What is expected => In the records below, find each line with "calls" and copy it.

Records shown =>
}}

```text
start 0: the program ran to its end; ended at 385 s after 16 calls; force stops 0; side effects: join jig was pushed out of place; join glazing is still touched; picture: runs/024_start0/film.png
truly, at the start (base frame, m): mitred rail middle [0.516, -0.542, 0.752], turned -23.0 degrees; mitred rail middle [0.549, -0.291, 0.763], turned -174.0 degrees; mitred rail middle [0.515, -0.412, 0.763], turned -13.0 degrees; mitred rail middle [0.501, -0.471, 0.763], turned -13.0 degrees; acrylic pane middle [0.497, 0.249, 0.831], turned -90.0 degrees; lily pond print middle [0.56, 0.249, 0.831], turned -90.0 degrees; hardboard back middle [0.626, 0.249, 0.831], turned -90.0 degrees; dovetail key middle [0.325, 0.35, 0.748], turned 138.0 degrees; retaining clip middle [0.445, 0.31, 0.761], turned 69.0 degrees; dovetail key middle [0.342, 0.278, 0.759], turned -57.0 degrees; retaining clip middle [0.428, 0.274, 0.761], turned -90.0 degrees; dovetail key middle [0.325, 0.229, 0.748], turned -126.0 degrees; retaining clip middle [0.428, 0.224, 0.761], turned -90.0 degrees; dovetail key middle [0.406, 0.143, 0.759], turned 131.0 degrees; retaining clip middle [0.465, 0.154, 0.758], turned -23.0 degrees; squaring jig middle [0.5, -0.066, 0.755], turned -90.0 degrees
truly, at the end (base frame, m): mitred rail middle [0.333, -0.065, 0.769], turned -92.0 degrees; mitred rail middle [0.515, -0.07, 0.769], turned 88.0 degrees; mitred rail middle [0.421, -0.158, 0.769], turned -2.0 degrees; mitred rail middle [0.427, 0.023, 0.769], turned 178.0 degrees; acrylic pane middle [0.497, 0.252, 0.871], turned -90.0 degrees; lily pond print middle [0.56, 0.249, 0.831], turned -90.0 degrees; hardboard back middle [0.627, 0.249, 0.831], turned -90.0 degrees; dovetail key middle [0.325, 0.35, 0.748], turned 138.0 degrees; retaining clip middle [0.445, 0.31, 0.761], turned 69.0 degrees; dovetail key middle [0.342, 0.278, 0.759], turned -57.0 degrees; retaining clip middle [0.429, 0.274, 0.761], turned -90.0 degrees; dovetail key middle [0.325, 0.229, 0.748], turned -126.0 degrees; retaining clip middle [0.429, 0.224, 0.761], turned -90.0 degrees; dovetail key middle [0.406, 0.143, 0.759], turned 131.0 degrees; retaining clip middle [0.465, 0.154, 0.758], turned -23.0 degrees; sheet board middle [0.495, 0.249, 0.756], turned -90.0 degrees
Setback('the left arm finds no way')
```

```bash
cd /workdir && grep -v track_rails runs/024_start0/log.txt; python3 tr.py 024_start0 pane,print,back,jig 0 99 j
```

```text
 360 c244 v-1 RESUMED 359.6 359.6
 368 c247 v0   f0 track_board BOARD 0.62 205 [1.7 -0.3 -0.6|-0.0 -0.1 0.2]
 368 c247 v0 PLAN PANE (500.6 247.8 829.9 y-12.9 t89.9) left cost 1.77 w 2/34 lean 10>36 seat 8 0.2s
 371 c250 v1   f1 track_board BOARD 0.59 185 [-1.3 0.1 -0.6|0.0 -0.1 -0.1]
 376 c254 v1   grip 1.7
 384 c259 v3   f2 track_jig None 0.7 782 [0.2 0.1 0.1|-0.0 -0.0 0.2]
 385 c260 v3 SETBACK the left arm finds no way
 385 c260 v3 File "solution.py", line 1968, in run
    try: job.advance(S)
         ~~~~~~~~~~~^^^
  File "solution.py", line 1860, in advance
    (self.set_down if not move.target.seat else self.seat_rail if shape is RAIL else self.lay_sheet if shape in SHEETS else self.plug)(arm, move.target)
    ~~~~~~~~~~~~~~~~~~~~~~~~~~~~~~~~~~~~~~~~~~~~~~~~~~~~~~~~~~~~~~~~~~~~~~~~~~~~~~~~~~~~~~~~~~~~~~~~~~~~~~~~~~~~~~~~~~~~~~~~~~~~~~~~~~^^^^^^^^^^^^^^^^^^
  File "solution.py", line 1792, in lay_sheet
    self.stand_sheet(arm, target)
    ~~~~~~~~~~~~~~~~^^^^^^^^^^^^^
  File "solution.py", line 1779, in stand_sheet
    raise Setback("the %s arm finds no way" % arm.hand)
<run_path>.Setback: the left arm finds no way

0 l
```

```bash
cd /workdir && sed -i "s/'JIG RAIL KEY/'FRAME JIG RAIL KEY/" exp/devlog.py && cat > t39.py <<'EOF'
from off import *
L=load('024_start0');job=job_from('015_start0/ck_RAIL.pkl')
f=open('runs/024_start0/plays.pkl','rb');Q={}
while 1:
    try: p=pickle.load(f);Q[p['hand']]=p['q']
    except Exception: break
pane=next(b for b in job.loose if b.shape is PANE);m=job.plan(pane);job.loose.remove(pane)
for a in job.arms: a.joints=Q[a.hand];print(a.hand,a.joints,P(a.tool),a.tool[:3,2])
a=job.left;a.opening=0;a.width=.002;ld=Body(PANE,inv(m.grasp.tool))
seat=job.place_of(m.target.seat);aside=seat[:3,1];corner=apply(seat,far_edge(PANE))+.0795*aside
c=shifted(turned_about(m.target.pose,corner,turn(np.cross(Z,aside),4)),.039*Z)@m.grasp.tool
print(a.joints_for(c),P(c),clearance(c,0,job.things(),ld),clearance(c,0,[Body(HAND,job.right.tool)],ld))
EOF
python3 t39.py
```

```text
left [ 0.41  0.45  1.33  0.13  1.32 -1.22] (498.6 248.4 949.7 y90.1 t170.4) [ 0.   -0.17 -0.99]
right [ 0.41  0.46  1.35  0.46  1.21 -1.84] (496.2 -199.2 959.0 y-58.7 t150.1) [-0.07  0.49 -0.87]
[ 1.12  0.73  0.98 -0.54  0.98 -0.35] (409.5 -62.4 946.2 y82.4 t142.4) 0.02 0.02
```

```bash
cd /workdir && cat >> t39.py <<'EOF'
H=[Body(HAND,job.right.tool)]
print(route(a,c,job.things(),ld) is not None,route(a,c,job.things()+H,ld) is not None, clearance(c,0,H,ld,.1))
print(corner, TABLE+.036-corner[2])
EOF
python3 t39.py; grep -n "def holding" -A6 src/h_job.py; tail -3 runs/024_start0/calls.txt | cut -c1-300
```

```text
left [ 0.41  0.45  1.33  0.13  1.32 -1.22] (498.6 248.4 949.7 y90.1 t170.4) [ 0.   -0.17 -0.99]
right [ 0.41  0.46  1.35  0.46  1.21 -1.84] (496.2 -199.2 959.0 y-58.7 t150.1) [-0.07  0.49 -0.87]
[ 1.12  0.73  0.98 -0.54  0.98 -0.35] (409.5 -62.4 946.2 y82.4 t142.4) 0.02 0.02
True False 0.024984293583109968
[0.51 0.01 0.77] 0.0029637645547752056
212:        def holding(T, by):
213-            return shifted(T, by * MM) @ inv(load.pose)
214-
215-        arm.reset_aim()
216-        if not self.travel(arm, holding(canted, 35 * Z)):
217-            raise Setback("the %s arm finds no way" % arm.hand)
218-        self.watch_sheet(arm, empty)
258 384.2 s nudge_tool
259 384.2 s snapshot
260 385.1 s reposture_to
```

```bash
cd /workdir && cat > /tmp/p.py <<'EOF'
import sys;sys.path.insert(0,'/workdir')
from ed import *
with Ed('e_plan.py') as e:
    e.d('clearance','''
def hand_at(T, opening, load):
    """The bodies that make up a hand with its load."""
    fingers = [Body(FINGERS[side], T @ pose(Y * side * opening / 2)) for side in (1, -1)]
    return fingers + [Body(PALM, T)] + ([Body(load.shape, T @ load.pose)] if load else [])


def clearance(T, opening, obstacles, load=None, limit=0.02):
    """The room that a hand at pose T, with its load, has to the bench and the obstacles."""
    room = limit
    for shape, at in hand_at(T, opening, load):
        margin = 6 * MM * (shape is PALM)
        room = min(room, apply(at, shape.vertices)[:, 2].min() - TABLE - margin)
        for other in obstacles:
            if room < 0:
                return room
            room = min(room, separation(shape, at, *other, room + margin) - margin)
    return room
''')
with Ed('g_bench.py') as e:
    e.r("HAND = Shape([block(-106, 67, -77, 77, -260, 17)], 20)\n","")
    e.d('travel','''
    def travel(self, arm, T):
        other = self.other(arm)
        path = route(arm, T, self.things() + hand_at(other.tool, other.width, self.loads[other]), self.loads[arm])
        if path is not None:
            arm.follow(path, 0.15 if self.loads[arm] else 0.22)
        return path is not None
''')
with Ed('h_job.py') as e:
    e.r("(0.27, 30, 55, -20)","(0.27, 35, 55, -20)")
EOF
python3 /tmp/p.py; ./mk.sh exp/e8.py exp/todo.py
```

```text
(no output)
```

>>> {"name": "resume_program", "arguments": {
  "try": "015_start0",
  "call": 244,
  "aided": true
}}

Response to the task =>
start 0: the program ran to its end; ended at 385 s after 16 calls; force stops 0; side effects: join jig was pushed out of place; join glazing is still touched; picture: runs/024_start0/film.png
python3 t39.py; grep -n "def holding" -A6 src/h_job.py; tail -3 runs/024_start0/calls.txt | cut -c1-300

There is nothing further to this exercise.